Nov 10

Home finance – yes it is still available in Australia and at good rates

Published in mortgage brokerhome loan financehome financecheap home loan by Vicky Edema
If you are in the market for home finance then the best bet is to speak with a mortgage broker who will have access to a wide range of home finance product and will be in a position to recommend the right home finance for you. Once an experienced mortgage broker has discussed your home finance needs with you and ascertains whether you prefer home finance with all the “bells and whistles” or rather just a basic home finance loan then he or she will be better able to suggest a few good home finance options for you.
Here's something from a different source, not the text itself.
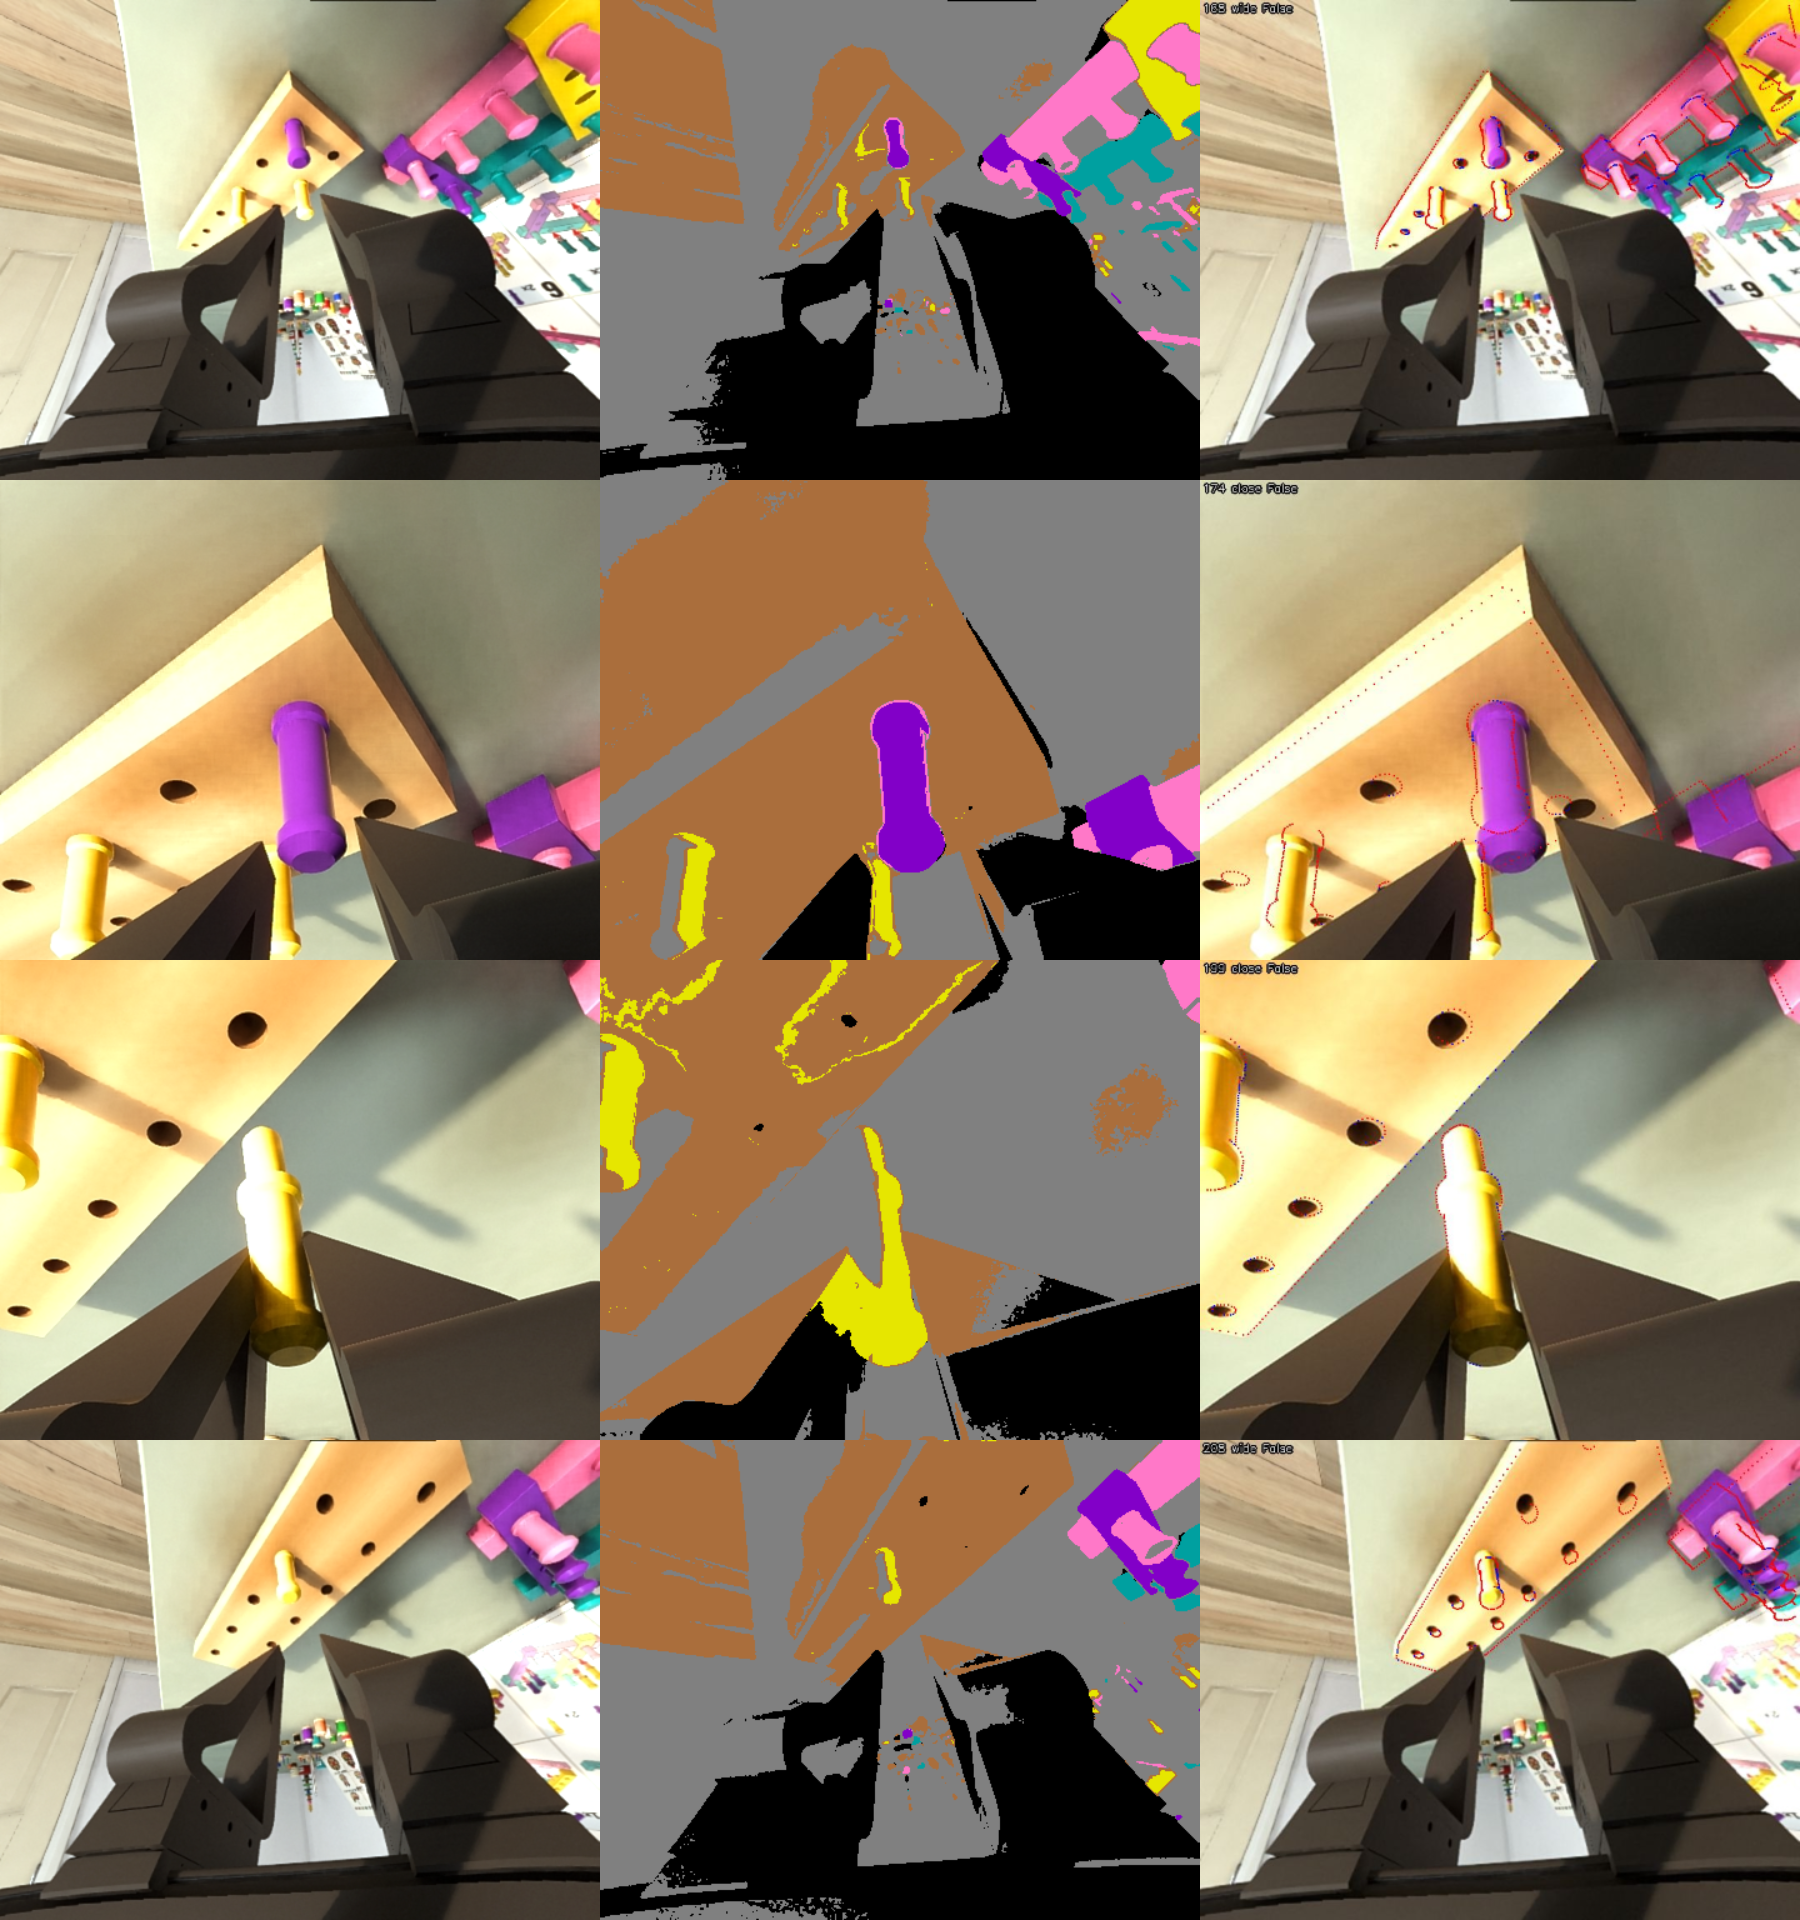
Currently in Australia, banks and other lending institutions, including non-bank mortgage managers are still approving loans for those wanting to purchase and who require home finance to complete the transaction. With the world global credit crunch and the government responses to this we have seen interest rates for home finance dropping rapidly. The government around the world are keen to keep consumers and home buyers in the market. Without people buying consumables and property the economy will grind to a halt and we risk a recession. Fortunately governments world wide are addressing this by reducing interest rates which in turn makes for some very attractive home finance packages. Interest rates are now below 7% p.a. and are likely to drop further so when considering home finance it is probably wiser to stay in a variable rate. It is important than even your basic home finance provides you with an option to fix as at some point rates will “bottom out” and when they do it will be worth considering fixing at least a portion of your home finance debt. Discuss these options with you mortgage broker so that he knows what home finance will best suit you.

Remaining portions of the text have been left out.